Ultimately, 13 grassy fairways were forged into a thick field of hemp, creating a rough that can swallow discs whole. The themed holes hit the sweet spot between traditional disc golfing and miniature golf. Ya know, canna-disc golf.
While he doesn’t explicitly advertise or advocate the mind-altering allure of the property, Galaty acknowledges that 420-friendly folks do make the pilgrimage to pop gummies from the storefront and enjoy disc golfing, maze walking, and Halloween frights.
Minnesota’s recent quasi-legalization wasn’t a boon to business, he says. Galaty describes it as a promotional tool that’ll embolden “the marijuana mafia,” a term he uses for the state’s two deep-pocketed, politically connected medical marijuana companies, Goodness Growth and LeafLine Industries. In order to keep selling delta-8 products, Willow’s Keep recently acquired a sister farm in Wisconsin that’ll soon host its own hemp maze.

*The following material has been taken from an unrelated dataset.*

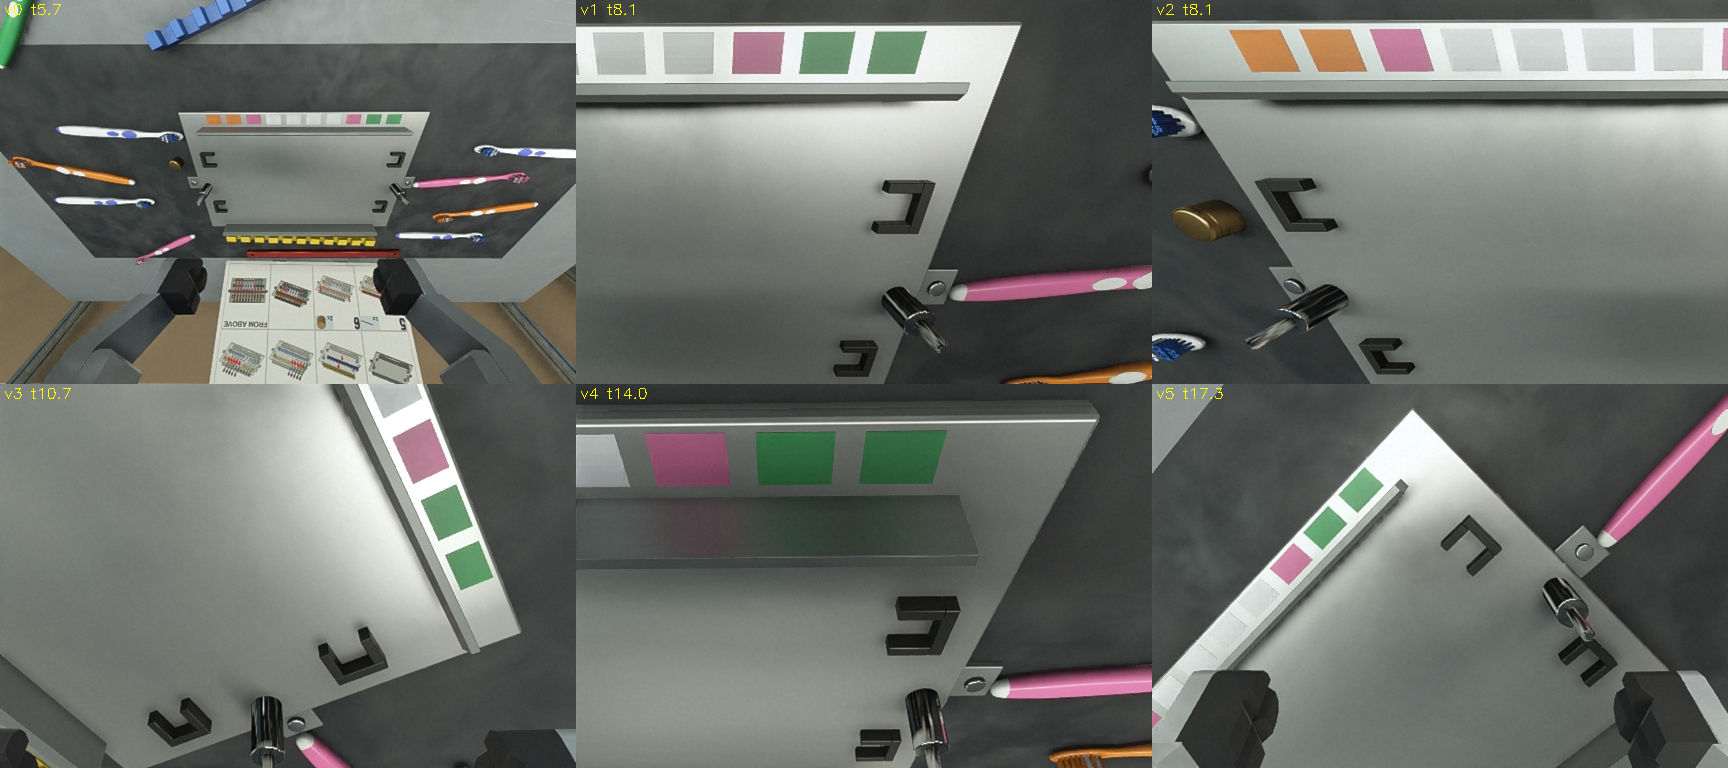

Right now, however, Galaty isn’t dwelling on regulatory hurdles. He’s busy concentrating on scaring the hell out of Fright Farm ticket buyers. (Guests have been known to wet themselves, the farm’s shopkeep says.) The annual event attracts around 100 volunteers, including professional actors who invent their own demonic characters and costumes. There is a lights-on family friendly edition, Galaty says, and local nonprofit Pine Area People for the Arts gets a cut of the fright bucks.
And if they learn a little something about the humble hemp plant between shrieks? That’s what it’s all about.
“I understand the cannabinoid system,” Galaty. “I understand how this plant can really feed you, heal you, clothe you, and shelter you.”